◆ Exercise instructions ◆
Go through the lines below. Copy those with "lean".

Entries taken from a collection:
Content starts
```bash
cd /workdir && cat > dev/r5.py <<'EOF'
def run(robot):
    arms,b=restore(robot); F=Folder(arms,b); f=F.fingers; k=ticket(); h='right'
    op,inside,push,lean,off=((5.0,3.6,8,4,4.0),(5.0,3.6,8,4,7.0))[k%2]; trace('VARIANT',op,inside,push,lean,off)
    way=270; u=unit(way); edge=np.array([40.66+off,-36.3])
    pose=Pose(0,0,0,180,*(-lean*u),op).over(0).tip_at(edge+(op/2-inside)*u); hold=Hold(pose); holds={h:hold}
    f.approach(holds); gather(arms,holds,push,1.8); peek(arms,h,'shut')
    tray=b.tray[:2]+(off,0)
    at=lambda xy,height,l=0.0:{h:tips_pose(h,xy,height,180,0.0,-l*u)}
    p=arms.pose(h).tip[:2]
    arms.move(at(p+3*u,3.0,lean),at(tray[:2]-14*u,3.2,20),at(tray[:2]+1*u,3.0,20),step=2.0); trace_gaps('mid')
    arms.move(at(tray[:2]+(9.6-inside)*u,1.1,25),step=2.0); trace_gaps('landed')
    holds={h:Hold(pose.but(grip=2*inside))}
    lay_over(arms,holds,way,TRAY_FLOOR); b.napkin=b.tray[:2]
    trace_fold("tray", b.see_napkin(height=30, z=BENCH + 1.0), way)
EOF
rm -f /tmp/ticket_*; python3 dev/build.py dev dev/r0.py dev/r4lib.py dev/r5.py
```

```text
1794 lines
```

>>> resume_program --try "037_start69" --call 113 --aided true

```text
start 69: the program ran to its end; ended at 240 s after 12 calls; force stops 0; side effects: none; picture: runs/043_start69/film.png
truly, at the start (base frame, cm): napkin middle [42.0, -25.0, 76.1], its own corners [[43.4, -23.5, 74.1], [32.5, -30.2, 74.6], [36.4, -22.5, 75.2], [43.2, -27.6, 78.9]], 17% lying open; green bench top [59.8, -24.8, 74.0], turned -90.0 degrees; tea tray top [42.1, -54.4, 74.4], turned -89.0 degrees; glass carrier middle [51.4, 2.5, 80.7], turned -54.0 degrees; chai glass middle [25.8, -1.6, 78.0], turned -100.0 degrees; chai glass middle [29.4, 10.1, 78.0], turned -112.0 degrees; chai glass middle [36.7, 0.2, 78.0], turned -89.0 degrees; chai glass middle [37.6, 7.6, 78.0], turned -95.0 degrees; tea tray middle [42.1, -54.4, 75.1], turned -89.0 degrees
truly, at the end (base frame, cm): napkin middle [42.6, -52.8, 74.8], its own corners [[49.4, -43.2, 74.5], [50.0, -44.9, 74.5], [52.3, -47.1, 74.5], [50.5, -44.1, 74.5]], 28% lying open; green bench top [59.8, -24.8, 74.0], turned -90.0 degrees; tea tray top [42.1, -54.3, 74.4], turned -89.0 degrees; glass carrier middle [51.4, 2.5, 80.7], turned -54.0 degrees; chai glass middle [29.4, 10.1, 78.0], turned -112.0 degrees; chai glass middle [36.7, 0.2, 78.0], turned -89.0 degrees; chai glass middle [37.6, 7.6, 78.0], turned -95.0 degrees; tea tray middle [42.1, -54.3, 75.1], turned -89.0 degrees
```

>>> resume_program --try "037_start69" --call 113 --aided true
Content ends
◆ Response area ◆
    op,inside,push,lean,off=((5.0,3.6,8,4,4.0),(5.0,3.6,8,4,7.0))[k%2]; trace('VARIANT',op,inside,push,lean,off)
    pose=Pose(0,0,0,180,*(-lean*u),op).over(0).tip_at(edge+(op/2-inside)*u); hold=Hold(pose); holds={h:hold}
    arms.move(at(p+3*u,3.0,lean),at(tray[:2]-14*u,3.2,20),at(tray[:2]+1*u,3.0,20),step=2.0); trace_gaps('mid')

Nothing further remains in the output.